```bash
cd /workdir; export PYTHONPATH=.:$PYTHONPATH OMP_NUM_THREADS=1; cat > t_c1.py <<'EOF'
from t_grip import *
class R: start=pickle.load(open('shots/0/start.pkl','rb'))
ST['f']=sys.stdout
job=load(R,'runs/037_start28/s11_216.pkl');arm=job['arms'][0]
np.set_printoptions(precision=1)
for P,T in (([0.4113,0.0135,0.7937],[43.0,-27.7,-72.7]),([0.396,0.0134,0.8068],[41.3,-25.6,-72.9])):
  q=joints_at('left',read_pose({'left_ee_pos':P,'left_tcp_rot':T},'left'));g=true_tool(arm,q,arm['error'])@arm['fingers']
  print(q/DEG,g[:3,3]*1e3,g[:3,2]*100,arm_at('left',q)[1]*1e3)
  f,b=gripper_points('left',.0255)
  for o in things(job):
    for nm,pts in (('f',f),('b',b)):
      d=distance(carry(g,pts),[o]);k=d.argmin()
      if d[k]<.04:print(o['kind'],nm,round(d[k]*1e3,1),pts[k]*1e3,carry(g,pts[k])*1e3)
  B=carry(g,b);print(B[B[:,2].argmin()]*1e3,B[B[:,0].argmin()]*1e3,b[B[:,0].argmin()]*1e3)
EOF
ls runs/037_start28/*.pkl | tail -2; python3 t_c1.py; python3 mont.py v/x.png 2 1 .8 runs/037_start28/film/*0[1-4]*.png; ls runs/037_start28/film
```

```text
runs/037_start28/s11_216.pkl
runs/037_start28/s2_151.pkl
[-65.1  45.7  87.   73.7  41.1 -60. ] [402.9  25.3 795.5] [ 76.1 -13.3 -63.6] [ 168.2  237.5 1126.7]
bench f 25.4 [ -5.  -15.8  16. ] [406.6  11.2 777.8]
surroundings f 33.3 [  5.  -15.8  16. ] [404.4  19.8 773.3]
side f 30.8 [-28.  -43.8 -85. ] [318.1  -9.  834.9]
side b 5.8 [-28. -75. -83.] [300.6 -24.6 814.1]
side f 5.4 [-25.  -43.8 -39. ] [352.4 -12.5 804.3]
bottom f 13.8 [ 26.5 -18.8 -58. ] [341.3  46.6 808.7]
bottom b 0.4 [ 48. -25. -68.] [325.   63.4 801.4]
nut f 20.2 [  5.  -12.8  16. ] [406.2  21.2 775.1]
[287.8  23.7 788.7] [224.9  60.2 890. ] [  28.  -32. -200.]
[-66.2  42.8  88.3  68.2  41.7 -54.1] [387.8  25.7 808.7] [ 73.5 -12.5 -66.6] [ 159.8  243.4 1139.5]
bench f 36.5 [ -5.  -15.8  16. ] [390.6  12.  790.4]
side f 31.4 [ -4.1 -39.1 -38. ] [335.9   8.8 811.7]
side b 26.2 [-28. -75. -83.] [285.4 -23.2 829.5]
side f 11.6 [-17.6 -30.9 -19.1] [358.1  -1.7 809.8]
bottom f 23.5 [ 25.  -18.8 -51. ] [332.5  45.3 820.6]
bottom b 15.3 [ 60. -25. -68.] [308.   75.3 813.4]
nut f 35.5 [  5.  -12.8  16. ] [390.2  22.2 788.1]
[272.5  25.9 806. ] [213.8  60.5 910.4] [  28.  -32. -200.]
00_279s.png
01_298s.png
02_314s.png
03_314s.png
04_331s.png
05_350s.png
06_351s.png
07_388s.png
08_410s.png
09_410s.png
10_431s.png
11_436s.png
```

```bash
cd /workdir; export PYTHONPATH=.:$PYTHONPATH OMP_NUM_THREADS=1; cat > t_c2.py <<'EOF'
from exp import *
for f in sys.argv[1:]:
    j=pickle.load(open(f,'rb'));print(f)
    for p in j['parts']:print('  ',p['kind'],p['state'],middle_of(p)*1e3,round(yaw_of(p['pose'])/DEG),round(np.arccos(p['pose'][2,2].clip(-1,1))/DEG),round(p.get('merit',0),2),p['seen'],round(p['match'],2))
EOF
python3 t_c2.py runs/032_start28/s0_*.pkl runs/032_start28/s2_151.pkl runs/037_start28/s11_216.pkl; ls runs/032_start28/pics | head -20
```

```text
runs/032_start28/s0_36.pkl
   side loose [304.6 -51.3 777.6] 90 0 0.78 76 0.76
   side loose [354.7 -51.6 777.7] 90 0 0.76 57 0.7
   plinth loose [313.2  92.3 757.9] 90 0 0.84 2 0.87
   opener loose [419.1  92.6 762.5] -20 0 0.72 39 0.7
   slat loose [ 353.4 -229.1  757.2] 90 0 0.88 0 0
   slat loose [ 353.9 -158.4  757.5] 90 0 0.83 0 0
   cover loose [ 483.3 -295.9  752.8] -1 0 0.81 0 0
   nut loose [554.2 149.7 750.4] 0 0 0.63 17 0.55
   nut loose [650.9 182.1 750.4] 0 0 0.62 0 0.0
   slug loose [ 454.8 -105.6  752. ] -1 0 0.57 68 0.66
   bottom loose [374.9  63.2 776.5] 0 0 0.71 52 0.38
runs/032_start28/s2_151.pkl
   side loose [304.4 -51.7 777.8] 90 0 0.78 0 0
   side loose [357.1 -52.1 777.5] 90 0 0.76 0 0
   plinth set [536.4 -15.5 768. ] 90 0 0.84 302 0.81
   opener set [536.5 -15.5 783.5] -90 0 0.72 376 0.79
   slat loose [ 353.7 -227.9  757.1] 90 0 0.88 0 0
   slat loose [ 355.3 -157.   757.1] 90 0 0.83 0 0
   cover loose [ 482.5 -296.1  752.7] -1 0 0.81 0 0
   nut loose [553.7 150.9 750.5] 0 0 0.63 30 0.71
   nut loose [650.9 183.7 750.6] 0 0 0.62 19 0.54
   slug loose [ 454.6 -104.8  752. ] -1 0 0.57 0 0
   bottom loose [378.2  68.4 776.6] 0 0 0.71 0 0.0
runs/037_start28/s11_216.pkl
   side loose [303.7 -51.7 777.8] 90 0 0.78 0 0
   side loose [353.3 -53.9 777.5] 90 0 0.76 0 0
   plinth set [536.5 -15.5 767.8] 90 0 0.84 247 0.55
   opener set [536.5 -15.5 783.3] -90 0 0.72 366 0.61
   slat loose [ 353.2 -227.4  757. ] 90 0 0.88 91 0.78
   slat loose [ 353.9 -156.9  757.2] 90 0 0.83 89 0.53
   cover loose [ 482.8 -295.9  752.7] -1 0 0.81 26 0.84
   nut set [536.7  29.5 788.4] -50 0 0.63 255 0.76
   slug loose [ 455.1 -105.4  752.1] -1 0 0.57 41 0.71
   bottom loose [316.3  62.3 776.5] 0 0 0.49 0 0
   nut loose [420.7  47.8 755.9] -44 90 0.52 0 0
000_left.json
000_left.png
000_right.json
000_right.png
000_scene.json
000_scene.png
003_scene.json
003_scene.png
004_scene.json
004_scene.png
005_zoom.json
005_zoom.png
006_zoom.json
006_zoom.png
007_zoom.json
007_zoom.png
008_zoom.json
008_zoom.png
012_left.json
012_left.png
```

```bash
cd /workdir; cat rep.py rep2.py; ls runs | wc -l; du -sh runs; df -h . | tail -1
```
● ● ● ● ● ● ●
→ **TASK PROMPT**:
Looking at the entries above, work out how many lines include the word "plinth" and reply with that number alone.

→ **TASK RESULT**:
3